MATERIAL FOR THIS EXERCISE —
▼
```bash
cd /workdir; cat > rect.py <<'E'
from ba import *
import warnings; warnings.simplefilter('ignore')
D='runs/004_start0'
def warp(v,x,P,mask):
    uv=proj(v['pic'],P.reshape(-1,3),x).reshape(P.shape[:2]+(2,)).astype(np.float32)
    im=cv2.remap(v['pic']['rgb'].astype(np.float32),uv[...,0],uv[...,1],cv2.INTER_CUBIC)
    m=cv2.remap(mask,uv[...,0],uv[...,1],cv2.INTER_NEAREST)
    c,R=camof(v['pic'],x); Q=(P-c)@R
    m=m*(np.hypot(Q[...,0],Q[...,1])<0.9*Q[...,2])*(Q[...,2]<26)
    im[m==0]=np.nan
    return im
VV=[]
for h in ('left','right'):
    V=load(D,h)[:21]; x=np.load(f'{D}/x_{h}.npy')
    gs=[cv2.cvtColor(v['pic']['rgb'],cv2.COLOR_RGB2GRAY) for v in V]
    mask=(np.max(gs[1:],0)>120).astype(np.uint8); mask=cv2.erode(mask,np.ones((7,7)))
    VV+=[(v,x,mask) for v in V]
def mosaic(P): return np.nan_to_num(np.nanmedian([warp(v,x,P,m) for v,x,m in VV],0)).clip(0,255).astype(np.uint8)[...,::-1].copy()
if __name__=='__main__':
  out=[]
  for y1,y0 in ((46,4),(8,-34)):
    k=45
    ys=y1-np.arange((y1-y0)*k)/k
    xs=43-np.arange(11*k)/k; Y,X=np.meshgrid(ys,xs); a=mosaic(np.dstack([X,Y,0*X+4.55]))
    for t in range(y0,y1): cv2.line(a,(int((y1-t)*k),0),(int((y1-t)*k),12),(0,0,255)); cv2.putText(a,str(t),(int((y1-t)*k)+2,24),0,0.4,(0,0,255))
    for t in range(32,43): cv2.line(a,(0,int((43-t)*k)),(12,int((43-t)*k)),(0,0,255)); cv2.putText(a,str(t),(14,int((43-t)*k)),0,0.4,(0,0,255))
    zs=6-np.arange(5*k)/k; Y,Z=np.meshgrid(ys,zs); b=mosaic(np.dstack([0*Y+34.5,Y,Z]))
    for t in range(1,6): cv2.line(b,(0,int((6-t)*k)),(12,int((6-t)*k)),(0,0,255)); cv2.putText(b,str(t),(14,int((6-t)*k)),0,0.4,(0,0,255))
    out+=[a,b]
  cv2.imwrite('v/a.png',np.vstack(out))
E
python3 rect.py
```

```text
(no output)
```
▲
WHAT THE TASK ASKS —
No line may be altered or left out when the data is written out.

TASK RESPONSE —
```bash
cd /workdir; cat > rect.py <<'E'
from ba import *
import warnings; warnings.simplefilter('ignore')
D='runs/004_start0'
def warp(v,x,P,mask):
    uv=proj(v['pic'],P.reshape(-1,3),x).reshape(P.shape[:2]+(2,)).astype(np.float32)
    im=cv2.remap(v['pic']['rgb'].astype(np.float32),uv[...,0],uv[...,1],cv2.INTER_CUBIC)
    m=cv2.remap(mask,uv[...,0],uv[...,1],cv2.INTER_NEAREST)
    c,R=camof(v['pic'],x); Q=(P-c)@R
    m=m*(np.hypot(Q[...,0],Q[...,1])<0.9*Q[...,2])*(Q[...,2]<26)
    im[m==0]=np.nan
    return im
VV=[]
for h in ('left','right'):
    V=load(D,h)[:21]; x=np.load(f'{D}/x_{h}.npy')
    gs=[cv2.cvtColor(v['pic']['rgb'],cv2.COLOR_RGB2GRAY) for v in V]
    mask=(np.max(gs[1:],0)>120).astype(np.uint8); mask=cv2.erode(mask,np.ones((7,7)))
    VV+=[(v,x,mask) for v in V]
def mosaic(P): return np.nan_to_num(np.nanmedian([warp(v,x,P,m) for v,x,m in VV],0)).clip(0,255).astype(np.uint8)[...,::-1].copy()
if __name__=='__main__':
  out=[]
  for y1,y0 in ((46,4),(8,-34)):
    k=45
    ys=y1-np.arange((y1-y0)*k)/k
    xs=43-np.arange(11*k)/k; Y,X=np.meshgrid(ys,xs); a=mosaic(np.dstack([X,Y,0*X+4.55]))
    for t in range(y0,y1): cv2.line(a,(int((y1-t)*k),0),(int((y1-t)*k),12),(0,0,255)); cv2.putText(a,str(t),(int((y1-t)*k)+2,24),0,0.4,(0,0,255))
    for t in range(32,43): cv2.line(a,(0,int((43-t)*k)),(12,int((43-t)*k)),(0,0,255)); cv2.putText(a,str(t),(14,int((43-t)*k)),0,0.4,(0,0,255))
    zs=6-np.arange(5*k)/k; Y,Z=np.meshgrid(ys,zs); b=mosaic(np.dstack([0*Y+34.5,Y,Z]))
    for t in range(1,6): cv2.line(b,(0,int((6-t)*k)),(12,int((6-t)*k)),(0,0,255)); cv2.putText(b,str(t),(14,int((6-t)*k)),0,0.4,(0,0,255))
    out+=[a,b]
  cv2.imwrite('v/a.png',np.vstack(out))
E
python3 rect.py
```

```text
(no output)
```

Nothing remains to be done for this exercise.